Atmel plays fast and loose with its new chip's low power credentials
On the face of it, this article gives the appearance that Atmel's raced into the lead by a substantial margin in the realm of low power ARM offerings - New ARM-powered chip aims for battery life measured in decades | Ars Technica
However a quick peek beneath the surface reveals all is not what it seems at first sight.
First a stand-out from the linked article :
Atmel, the San Jose-based microcontroller maker, today released samples of a new type of ultra-low power, ARM based microcontroller that could radically extend the battery life of small low-power intelligent devices. The new ... (MCUs) consume less than 35 microamps of power per megahertz of processing speed while active,
Radically eh? Less than 35 microamps /MHz is the claim here - wanna see how that stacks up?
Ostensibly the 35uA headline figure is a worthwhile improvement over NXP's latest offering - where NXP is claiming 55uA/MHz (the LPC5410x I posted about a while back). Intrigued, I looked deeper - into the new part's DS : https://www.atmel.com/Images/Atmel-42..._Datasheet.pdf Page 1109 has the relevant table for power consumptions vs supply current under different regimes (algorithms, clocking mode, regulator mode). Turns out that 35uA/MHz is a typical for the best case combination - all other cases are higher, some much higher. So 'under 35uA' is already looking decidedly shaky.
How Atmel have managed to game the numbers game is instructive. What they have which seems new is an on-chip buck regulator - a decent innovation in itself if you want an external supply higher than the CPU itself really needs. However this on-chip buck means that lower currents are being drawn when the supply voltage is higher (3.3V). The core normally operates on something below 2V - NXP's chip runs down to 1.62V for VCC suggesting a core voltage an LDO drop below that. This means that although the buck's taking 35uA, that's at 3.3V - the CPU will be taking more current - more than twice as much if the buck reg is very efficient and its putting out 1.5V. To see how its the buck reg and not the CPU process technology which is giving the apparent improvement, compare the uA/MHz figure when the LDO (linear) regulator's employed - the lowest current draw then is a none-too-impressive 75uA/MHz and that only up to 12MHz. Comparing the buck with LDO figures suggests to me that their CPU is running somewhere around 1.5V and drawing 75uA/MHz in its lowest power clocking mode.

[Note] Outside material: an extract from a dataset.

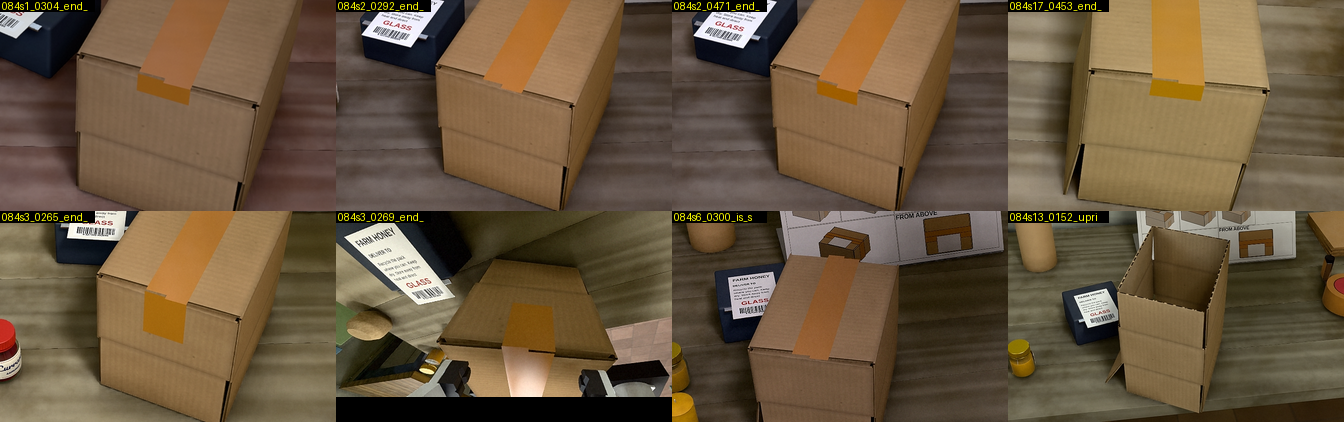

Secondly the headline figure is only good for a particular clocking mode (L0 in the Atmel DS) which restricts the top freq to 12MHz. In the faster L2 mode it hits 48MHz but the power draw then isn't as impressive - roughly 30% worse.
Thirdly the DS states that there's one wait state involved when running from flash memory to hit the stated figures. NXP's figures are best when running from RAM (it has a generous amount for a uC) - there are no wait states then.
As one of the Ars commenters has already pointed out, the metric for comparing low power uCs should be in terms of useful operations per mW (DMIPs/mW) not in terms of current per MHz. uA/MHz is too easy to game.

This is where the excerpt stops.